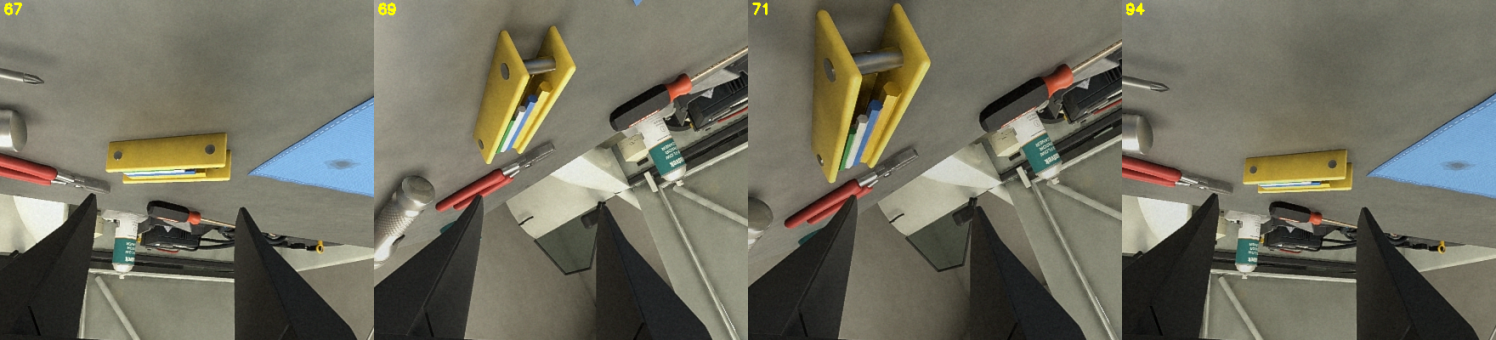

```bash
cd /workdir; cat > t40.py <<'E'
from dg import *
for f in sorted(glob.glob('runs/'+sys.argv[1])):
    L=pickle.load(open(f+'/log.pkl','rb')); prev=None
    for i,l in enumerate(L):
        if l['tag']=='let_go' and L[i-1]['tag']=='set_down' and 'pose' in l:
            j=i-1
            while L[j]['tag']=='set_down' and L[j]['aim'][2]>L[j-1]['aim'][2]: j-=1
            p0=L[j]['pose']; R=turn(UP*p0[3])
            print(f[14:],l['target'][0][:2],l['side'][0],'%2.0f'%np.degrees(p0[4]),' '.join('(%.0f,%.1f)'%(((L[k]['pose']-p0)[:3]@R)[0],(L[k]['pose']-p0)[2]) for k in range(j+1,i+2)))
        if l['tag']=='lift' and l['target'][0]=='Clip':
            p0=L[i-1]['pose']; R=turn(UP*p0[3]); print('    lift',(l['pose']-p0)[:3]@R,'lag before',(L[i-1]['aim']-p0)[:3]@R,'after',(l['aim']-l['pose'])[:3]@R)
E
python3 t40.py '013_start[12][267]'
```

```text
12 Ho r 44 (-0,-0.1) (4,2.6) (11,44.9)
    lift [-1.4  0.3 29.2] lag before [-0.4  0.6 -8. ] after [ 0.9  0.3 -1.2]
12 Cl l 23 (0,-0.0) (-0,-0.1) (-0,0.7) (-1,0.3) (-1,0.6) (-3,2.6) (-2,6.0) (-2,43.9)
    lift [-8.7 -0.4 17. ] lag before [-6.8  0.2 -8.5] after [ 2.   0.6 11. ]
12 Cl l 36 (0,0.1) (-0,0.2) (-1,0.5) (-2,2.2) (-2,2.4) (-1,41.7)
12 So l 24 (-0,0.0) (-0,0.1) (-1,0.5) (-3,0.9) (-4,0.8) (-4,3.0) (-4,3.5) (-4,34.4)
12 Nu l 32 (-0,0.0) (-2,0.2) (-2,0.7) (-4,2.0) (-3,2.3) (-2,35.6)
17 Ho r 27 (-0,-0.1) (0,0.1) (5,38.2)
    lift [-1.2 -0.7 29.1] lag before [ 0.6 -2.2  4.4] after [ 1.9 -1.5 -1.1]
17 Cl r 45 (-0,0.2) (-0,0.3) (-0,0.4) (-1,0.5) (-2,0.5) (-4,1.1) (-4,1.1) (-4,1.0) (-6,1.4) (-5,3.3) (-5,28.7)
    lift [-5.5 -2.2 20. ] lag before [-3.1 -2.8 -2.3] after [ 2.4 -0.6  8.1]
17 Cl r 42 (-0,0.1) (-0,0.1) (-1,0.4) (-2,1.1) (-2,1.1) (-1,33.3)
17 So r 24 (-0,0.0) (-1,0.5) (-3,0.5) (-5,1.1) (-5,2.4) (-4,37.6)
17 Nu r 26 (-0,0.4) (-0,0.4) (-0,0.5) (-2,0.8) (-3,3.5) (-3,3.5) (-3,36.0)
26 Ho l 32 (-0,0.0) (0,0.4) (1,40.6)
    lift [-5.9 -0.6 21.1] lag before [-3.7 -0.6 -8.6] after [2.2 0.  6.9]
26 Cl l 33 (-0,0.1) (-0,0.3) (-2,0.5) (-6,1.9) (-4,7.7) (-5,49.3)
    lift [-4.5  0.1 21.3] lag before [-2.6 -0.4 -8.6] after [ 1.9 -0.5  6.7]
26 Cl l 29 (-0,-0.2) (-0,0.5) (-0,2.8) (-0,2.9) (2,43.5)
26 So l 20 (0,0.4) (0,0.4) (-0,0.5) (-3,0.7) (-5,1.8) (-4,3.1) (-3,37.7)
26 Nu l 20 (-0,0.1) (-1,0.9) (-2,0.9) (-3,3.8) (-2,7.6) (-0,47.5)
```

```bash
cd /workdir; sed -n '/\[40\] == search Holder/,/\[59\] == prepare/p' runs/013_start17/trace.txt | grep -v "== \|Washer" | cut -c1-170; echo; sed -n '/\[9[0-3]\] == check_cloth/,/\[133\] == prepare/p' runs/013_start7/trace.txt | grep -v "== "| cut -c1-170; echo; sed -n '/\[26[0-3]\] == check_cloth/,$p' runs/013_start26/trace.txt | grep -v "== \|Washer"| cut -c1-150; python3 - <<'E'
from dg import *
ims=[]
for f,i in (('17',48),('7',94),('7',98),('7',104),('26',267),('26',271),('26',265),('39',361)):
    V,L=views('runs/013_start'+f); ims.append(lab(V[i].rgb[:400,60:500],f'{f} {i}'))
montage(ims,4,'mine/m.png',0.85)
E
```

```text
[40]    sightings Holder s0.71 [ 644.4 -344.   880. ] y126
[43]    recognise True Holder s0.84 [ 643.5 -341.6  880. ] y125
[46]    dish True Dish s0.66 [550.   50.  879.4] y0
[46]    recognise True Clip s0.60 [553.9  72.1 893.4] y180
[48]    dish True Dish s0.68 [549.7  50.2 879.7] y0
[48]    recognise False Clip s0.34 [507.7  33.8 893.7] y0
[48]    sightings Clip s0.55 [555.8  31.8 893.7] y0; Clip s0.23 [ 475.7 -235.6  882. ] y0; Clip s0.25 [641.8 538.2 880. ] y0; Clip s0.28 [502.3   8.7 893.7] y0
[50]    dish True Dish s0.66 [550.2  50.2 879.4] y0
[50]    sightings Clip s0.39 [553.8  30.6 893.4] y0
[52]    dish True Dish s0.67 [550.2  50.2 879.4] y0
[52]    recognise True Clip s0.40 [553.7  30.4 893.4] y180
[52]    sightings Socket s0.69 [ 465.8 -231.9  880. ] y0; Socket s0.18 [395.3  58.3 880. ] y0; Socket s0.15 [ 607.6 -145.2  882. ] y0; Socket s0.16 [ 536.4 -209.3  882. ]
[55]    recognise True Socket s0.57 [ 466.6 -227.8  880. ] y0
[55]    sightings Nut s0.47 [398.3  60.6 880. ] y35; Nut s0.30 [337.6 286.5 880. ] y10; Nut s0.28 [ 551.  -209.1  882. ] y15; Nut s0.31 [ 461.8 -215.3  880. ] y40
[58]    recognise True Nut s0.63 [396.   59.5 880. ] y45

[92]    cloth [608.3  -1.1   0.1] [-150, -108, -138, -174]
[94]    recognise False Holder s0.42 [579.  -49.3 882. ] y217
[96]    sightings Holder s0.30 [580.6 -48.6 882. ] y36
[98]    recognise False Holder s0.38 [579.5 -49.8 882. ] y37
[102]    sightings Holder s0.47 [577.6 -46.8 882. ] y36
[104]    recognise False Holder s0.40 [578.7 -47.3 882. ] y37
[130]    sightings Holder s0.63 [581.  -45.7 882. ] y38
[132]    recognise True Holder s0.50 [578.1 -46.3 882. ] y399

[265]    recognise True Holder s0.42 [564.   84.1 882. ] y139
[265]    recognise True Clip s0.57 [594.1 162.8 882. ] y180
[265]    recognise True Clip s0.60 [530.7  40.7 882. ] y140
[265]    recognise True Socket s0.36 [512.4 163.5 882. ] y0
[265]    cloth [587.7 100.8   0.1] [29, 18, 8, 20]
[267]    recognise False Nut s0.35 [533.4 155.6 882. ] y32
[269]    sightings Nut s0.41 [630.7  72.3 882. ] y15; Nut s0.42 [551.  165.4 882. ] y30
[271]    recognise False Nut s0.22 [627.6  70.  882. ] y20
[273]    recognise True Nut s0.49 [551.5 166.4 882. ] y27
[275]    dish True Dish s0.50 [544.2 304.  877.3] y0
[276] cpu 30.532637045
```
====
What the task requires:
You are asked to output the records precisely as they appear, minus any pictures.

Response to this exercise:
```bash
cd /workdir; cat > t40.py <<'E'
from dg import *
for f in sorted(glob.glob('runs/'+sys.argv[1])):
    L=pickle.load(open(f+'/log.pkl','rb')); prev=None
    for i,l in enumerate(L):
        if l['tag']=='let_go' and L[i-1]['tag']=='set_down' and 'pose' in l:
            j=i-1
            while L[j]['tag']=='set_down' and L[j]['aim'][2]>L[j-1]['aim'][2]: j-=1
            p0=L[j]['pose']; R=turn(UP*p0[3])
            print(f[14:],l['target'][0][:2],l['side'][0],'%2.0f'%np.degrees(p0[4]),' '.join('(%.0f,%.1f)'%(((L[k]['pose']-p0)[:3]@R)[0],(L[k]['pose']-p0)[2]) for k in range(j+1,i+2)))
        if l['tag']=='lift' and l['target'][0]=='Clip':
            p0=L[i-1]['pose']; R=turn(UP*p0[3]); print('    lift',(l['pose']-p0)[:3]@R,'lag before',(L[i-1]['aim']-p0)[:3]@R,'after',(l['aim']-l['pose'])[:3]@R)
E
python3 t40.py '013_start[12][267]'
```

```text
12 Ho r 44 (-0,-0.1) (4,2.6) (11,44.9)
    lift [-1.4  0.3 29.2] lag before [-0.4  0.6 -8. ] after [ 0.9  0.3 -1.2]
12 Cl l 23 (0,-0.0) (-0,-0.1) (-0,0.7) (-1,0.3) (-1,0.6) (-3,2.6) (-2,6.0) (-2,43.9)
    lift [-8.7 -0.4 17. ] lag before [-6.8  0.2 -8.5] after [ 2.   0.6 11. ]
12 Cl l 36 (0,0.1) (-0,0.2) (-1,0.5) (-2,2.2) (-2,2.4) (-1,41.7)
12 So l 24 (-0,0.0) (-0,0.1) (-1,0.5) (-3,0.9) (-4,0.8) (-4,3.0) (-4,3.5) (-4,34.4)
12 Nu l 32 (-0,0.0) (-2,0.2) (-2,0.7) (-4,2.0) (-3,2.3) (-2,35.6)
17 Ho r 27 (-0,-0.1) (0,0.1) (5,38.2)
    lift [-1.2 -0.7 29.1] lag before [ 0.6 -2.2  4.4] after [ 1.9 -1.5 -1.1]
17 Cl r 45 (-0,0.2) (-0,0.3) (-0,0.4) (-1,0.5) (-2,0.5) (-4,1.1) (-4,1.1) (-4,1.0) (-6,1.4) (-5,3.3) (-5,28.7)
    lift [-5.5 -2.2 20. ] lag before [-3.1 -2.8 -2.3] after [ 2.4 -0.6  8.1]
17 Cl r 42 (-0,0.1) (-0,0.1) (-1,0.4) (-2,1.1) (-2,1.1) (-1,33.3)
17 So r 24 (-0,0.0) (-1,0.5) (-3,0.5) (-5,1.1) (-5,2.4) (-4,37.6)
17 Nu r 26 (-0,0.4) (-0,0.4) (-0,0.5) (-2,0.8) (-3,3.5) (-3,3.5) (-3,36.0)
26 Ho l 32 (-0,0.0) (0,0.4) (1,40.6)
    lift [-5.9 -0.6 21.1] lag before [-3.7 -0.6 -8.6] after [2.2 0.  6.9]
26 Cl l 33 (-0,0.1) (-0,0.3) (-2,0.5) (-6,1.9) (-4,7.7) (-5,49.3)
    lift [-4.5  0.1 21.3] lag before [-2.6 -0.4 -8.6] after [ 1.9 -0.5  6.7]
26 Cl l 29 (-0,-0.2) (-0,0.5) (-0,2.8) (-0,2.9) (2,43.5)
26 So l 20 (0,0.4) (0,0.4) (-0,0.5) (-3,0.7) (-5,1.8) (-4,3.1) (-3,37.7)
26 Nu l 20 (-0,0.1) (-1,0.9) (-2,0.9) (-3,3.8) (-2,7.6) (-0,47.5)
```

```bash
cd /workdir; sed -n '/\[40\] == search Holder/,/\[59\] == prepare/p' runs/013_start17/trace.txt | grep -v "== \|Washer" | cut -c1-170; echo; sed -n '/\[9[0-3]\] == check_cloth/,/\[133\] == prepare/p' runs/013_start7/trace.txt | grep -v "== "| cut -c1-170; echo; sed -n '/\[26[0-3]\] == check_cloth/,$p' runs/013_start26/trace.txt | grep -v "== \|Washer"| cut -c1-150; python3 - <<'E'
from dg import *
ims=[]
for f,i in (('17',48),('7',94),('7',98),('7',104),('26',267),('26',271),('26',265),('39',361)):
    V,L=views('runs/013_start'+f); ims.append(lab(V[i].rgb[:400,60:500],f'{f} {i}'))
montage(ims,4,'mine/m.png',0.85)
E
```

```text
[40]    sightings Holder s0.71 [ 644.4 -344.   880. ] y126
[43]    recognise True Holder s0.84 [ 643.5 -341.6  880. ] y125
[46]    dish True Dish s0.66 [550.   50.  879.4] y0
[46]    recognise True Clip s0.60 [553.9  72.1 893.4] y180
[48]    dish True Dish s0.68 [549.7  50.2 879.7] y0
[48]    recognise False Clip s0.34 [507.7  33.8 893.7] y0
[48]    sightings Clip s0.55 [555.8  31.8 893.7] y0; Clip s0.23 [ 475.7 -235.6  882. ] y0; Clip s0.25 [641.8 538.2 880. ] y0; Clip s0.28 [502.3   8.7 893.7] y0
[50]    dish True Dish s0.66 [550.2  50.2 879.4] y0
[50]    sightings Clip s0.39 [553.8  30.6 893.4] y0
[52]    dish True Dish s0.67 [550.2  50.2 879.4] y0
[52]    recognise True Clip s0.40 [553.7  30.4 893.4] y180
[52]    sightings Socket s0.69 [ 465.8 -231.9  880. ] y0; Socket s0.18 [395.3  58.3 880. ] y0; Socket s0.15 [ 607.6 -145.2  882. ] y0; Socket s0.16 [ 536.4 -209.3  882. ]
[55]    recognise True Socket s0.57 [ 466.6 -227.8  880. ] y0
[55]    sightings Nut s0.47 [398.3  60.6 880. ] y35; Nut s0.30 [337.6 286.5 880. ] y10; Nut s0.28 [ 551.  -209.1  882. ] y15; Nut s0.31 [ 461.8 -215.3  880. ] y40
[58]    recognise True Nut s0.63 [396.   59.5 880. ] y45

[92]    cloth [608.3  -1.1   0.1] [-150, -108, -138, -174]
[94]    recognise False Holder s0.42 [579.  -49.3 882. ] y217
[96]    sightings Holder s0.30 [580.6 -48.6 882. ] y36
[98]    recognise False Holder s0.38 [579.5 -49.8 882. ] y37
[102]    sightings Holder s0.47 [577.6 -46.8 882. ] y36
[104]    recognise False Holder s0.40 [578.7 -47.3 882. ] y37
[130]    sightings Holder s0.63 [581.  -45.7 882. ] y38
[132]    recognise True Holder s0.50 [578.1 -46.3 882. ] y399

[265]    recognise True Holder s0.42 [564.   84.1 882. ] y139
[265]    recognise True Clip s0.57 [594.1 162.8 882. ] y180
[265]    recognise True Clip s0.60 [530.7  40.7 882. ] y140
[265]    recognise True Socket s0.36 [512.4 163.5 882. ] y0
[265]    cloth [587.7 100.8   0.1] [29, 18, 8, 20]
[267]    recognise False Nut s0.35 [533.4 155.6 882. ] y32
[269]    sightings Nut s0.41 [630.7  72.3 882. ] y15; Nut s0.42 [551.  165.4 882. ] y30
[271]    recognise False Nut s0.22 [627.6  70.  882. ] y20
[273]    recognise True Nut s0.49 [551.5 166.4 882. ] y27
[275]    dish True Dish s0.50 [544.2 304.  877.3] y0
[276] cpu 30.532637045
```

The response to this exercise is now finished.